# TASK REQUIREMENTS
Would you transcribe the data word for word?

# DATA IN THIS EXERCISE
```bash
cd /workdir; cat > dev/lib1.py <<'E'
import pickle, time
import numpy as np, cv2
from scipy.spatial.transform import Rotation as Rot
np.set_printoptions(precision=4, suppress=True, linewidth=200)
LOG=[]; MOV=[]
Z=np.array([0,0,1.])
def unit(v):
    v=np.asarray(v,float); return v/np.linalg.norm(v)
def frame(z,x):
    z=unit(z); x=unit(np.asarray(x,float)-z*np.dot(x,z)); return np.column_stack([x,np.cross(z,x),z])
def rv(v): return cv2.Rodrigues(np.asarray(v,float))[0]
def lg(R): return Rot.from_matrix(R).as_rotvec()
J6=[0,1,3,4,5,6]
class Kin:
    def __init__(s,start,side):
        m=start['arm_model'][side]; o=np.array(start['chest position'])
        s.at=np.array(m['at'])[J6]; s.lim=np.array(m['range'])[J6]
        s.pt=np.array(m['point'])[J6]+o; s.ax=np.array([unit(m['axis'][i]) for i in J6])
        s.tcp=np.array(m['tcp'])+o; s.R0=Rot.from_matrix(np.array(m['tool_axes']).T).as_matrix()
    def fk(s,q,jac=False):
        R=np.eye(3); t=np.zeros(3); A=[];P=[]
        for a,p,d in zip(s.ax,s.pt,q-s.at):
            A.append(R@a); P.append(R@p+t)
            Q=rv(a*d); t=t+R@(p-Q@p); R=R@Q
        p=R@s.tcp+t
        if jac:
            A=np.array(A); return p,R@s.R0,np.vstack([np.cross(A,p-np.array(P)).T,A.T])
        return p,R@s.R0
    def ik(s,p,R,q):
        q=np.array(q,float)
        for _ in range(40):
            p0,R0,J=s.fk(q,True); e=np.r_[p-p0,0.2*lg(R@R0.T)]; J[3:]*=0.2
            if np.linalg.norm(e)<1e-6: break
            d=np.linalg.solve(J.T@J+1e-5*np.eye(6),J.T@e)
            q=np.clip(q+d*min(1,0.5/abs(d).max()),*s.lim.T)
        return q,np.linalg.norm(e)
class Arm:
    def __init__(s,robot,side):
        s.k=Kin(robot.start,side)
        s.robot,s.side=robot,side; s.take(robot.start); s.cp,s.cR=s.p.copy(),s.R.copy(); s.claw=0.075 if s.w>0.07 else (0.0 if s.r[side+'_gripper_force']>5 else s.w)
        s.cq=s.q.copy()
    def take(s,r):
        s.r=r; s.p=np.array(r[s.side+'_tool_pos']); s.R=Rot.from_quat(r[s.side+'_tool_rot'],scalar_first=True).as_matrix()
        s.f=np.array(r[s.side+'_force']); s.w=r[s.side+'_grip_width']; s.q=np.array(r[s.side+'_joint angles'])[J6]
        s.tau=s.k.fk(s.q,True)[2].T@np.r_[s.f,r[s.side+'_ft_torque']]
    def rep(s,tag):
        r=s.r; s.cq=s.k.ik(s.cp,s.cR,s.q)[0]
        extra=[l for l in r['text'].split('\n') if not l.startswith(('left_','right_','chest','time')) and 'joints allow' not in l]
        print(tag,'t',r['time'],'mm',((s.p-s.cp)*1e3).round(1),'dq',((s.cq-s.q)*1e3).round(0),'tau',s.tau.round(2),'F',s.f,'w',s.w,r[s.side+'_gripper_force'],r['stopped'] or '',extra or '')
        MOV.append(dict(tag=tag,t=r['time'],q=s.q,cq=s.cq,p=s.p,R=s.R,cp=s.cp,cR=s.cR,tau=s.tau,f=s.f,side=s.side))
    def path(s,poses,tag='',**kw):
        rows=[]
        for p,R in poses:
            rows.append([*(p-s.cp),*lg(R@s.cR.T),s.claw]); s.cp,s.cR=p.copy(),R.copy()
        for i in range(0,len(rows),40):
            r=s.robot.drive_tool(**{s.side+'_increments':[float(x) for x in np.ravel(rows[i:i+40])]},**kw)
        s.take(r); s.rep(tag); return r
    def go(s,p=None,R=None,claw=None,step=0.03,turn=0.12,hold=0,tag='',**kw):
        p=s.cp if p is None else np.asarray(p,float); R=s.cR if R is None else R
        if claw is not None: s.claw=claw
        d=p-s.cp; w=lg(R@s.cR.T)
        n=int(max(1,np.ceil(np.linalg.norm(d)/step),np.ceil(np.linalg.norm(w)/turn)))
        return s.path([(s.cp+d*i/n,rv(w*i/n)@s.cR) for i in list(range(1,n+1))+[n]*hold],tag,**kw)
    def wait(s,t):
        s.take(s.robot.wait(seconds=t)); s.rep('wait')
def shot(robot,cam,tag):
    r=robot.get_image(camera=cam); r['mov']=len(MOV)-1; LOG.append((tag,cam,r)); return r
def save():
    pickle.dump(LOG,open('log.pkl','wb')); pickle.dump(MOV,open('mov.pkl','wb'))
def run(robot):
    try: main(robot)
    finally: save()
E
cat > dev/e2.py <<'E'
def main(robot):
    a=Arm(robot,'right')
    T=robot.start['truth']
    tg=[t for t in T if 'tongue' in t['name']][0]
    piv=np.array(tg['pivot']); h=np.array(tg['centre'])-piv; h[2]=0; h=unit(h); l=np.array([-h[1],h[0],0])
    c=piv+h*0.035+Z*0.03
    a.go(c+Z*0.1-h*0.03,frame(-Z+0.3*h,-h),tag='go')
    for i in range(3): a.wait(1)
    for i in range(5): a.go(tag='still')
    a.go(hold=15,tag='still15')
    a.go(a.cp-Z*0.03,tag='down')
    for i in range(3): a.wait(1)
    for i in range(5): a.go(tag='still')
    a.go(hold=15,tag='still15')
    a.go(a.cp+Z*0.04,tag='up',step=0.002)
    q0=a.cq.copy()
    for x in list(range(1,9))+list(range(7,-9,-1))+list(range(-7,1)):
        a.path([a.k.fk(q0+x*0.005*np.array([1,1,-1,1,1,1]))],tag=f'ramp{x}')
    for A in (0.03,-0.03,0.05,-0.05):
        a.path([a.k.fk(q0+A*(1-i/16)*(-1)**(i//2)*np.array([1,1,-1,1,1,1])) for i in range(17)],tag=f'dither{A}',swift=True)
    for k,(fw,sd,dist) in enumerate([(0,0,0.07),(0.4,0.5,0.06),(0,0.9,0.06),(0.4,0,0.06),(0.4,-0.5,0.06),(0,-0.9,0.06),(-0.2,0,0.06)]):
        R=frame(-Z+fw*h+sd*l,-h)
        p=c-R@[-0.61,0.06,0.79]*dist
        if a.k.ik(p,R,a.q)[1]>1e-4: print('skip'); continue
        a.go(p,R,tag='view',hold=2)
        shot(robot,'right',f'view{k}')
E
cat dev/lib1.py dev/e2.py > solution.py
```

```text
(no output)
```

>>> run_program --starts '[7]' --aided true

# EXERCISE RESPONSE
```bash
cd /workdir; cat > dev/lib1.py <<'E'
import pickle, time
import numpy as np, cv2
from scipy.spatial.transform import Rotation as Rot
np.set_printoptions(precision=4, suppress=True, linewidth=200)
LOG=[]; MOV=[]
Z=np.array([0,0,1.])
def unit(v):
    v=np.asarray(v,float); return v/np.linalg.norm(v)
def frame(z,x):
    z=unit(z); x=unit(np.asarray(x,float)-z*np.dot(x,z)); return np.column_stack([x,np.cross(z,x),z])
def rv(v): return cv2.Rodrigues(np.asarray(v,float))[0]
def lg(R): return Rot.from_matrix(R).as_rotvec()
J6=[0,1,3,4,5,6]
class Kin:
    def __init__(s,start,side):
        m=start['arm_model'][side]; o=np.array(start['chest position'])
        s.at=np.array(m['at'])[J6]; s.lim=np.array(m['range'])[J6]
        s.pt=np.array(m['point'])[J6]+o; s.ax=np.array([unit(m['axis'][i]) for i in J6])
        s.tcp=np.array(m['tcp'])+o; s.R0=Rot.from_matrix(np.array(m['tool_axes']).T).as_matrix()
    def fk(s,q,jac=False):
        R=np.eye(3); t=np.zeros(3); A=[];P=[]
        for a,p,d in zip(s.ax,s.pt,q-s.at):
            A.append(R@a); P.append(R@p+t)
            Q=rv(a*d); t=t+R@(p-Q@p); R=R@Q
        p=R@s.tcp+t
        if jac:
            A=np.array(A); return p,R@s.R0,np.vstack([np.cross(A,p-np.array(P)).T,A.T])
        return p,R@s.R0
    def ik(s,p,R,q):
        q=np.array(q,float)
        for _ in range(40):
            p0,R0,J=s.fk(q,True); e=np.r_[p-p0,0.2*lg(R@R0.T)]; J[3:]*=0.2
            if np.linalg.norm(e)<1e-6: break
            d=np.linalg.solve(J.T@J+1e-5*np.eye(6),J.T@e)
            q=np.clip(q+d*min(1,0.5/abs(d).max()),*s.lim.T)
        return q,np.linalg.norm(e)
class Arm:
    def __init__(s,robot,side):
        s.k=Kin(robot.start,side)
        s.robot,s.side=robot,side; s.take(robot.start); s.cp,s.cR=s.p.copy(),s.R.copy(); s.claw=0.075 if s.w>0.07 else (0.0 if s.r[side+'_gripper_force']>5 else s.w)
        s.cq=s.q.copy()
    def take(s,r):
        s.r=r; s.p=np.array(r[s.side+'_tool_pos']); s.R=Rot.from_quat(r[s.side+'_tool_rot'],scalar_first=True).as_matrix()
        s.f=np.array(r[s.side+'_force']); s.w=r[s.side+'_grip_width']; s.q=np.array(r[s.side+'_joint angles'])[J6]
        s.tau=s.k.fk(s.q,True)[2].T@np.r_[s.f,r[s.side+'_ft_torque']]
    def rep(s,tag):
        r=s.r; s.cq=s.k.ik(s.cp,s.cR,s.q)[0]
        extra=[l for l in r['text'].split('\n') if not l.startswith(('left_','right_','chest','time')) and 'joints allow' not in l]
        print(tag,'t',r['time'],'mm',((s.p-s.cp)*1e3).round(1),'dq',((s.cq-s.q)*1e3).round(0),'tau',s.tau.round(2),'F',s.f,'w',s.w,r[s.side+'_gripper_force'],r['stopped'] or '',extra or '')
        MOV.append(dict(tag=tag,t=r['time'],q=s.q,cq=s.cq,p=s.p,R=s.R,cp=s.cp,cR=s.cR,tau=s.tau,f=s.f,side=s.side))
    def path(s,poses,tag='',**kw):
        rows=[]
        for p,R in poses:
            rows.append([*(p-s.cp),*lg(R@s.cR.T),s.claw]); s.cp,s.cR=p.copy(),R.copy()
        for i in range(0,len(rows),40):
            r=s.robot.drive_tool(**{s.side+'_increments':[float(x) for x in np.ravel(rows[i:i+40])]},**kw)
        s.take(r); s.rep(tag); return r
    def go(s,p=None,R=None,claw=None,step=0.03,turn=0.12,hold=0,tag='',**kw):
        p=s.cp if p is None else np.asarray(p,float); R=s.cR if R is None else R
        if claw is not None: s.claw=claw
        d=p-s.cp; w=lg(R@s.cR.T)
        n=int(max(1,np.ceil(np.linalg.norm(d)/step),np.ceil(np.linalg.norm(w)/turn)))
        return s.path([(s.cp+d*i/n,rv(w*i/n)@s.cR) for i in list(range(1,n+1))+[n]*hold],tag,**kw)
    def wait(s,t):
        s.take(s.robot.wait(seconds=t)); s.rep('wait')
def shot(robot,cam,tag):
    r=robot.get_image(camera=cam); r['mov']=len(MOV)-1; LOG.append((tag,cam,r)); return r
def save():
    pickle.dump(LOG,open('log.pkl','wb')); pickle.dump(MOV,open('mov.pkl','wb'))
def run(robot):
    try: main(robot)
    finally: save()
E
cat > dev/e2.py <<'E'
def main(robot):
    a=Arm(robot,'right')
    T=robot.start['truth']
    tg=[t for t in T if 'tongue' in t['name']][0]
    piv=np.array(tg['pivot']); h=np.array(tg['centre'])-piv; h[2]=0; h=unit(h); l=np.array([-h[1],h[0],0])
    c=piv+h*0.035+Z*0.03
    a.go(c+Z*0.1-h*0.03,frame(-Z+0.3*h,-h),tag='go')
    for i in range(3): a.wait(1)
    for i in range(5): a.go(tag='still')
    a.go(hold=15,tag='still15')
    a.go(a.cp-Z*0.03,tag='down')
    for i in range(3): a.wait(1)
    for i in range(5): a.go(tag='still')
    a.go(hold=15,tag='still15')
    a.go(a.cp+Z*0.04,tag='up',step=0.002)
    q0=a.cq.copy()
    for x in list(range(1,9))+list(range(7,-9,-1))+list(range(-7,1)):
        a.path([a.k.fk(q0+x*0.005*np.array([1,1,-1,1,1,1]))],tag=f'ramp{x}')
    for A in (0.03,-0.03,0.05,-0.05):
        a.path([a.k.fk(q0+A*(1-i/16)*(-1)**(i//2)*np.array([1,1,-1,1,1,1])) for i in range(17)],tag=f'dither{A}',swift=True)
    for k,(fw,sd,dist) in enumerate([(0,0,0.07),(0.4,0.5,0.06),(0,0.9,0.06),(0.4,0,0.06),(0.4,-0.5,0.06),(0,-0.9,0.06),(-0.2,0,0.06)]):
        R=frame(-Z+fw*h+sd*l,-h)
        p=c-R@[-0.61,0.06,0.79]*dist
        if a.k.ik(p,R,a.q)[1]>1e-4: print('skip'); continue
        a.go(p,R,tag='view',hold=2)
        shot(robot,'right',f'view{k}')
E
cat dev/lib1.py dev/e2.py > solution.py
```

```text
(no output)
```

>>> run_program --starts '[7]' --aided true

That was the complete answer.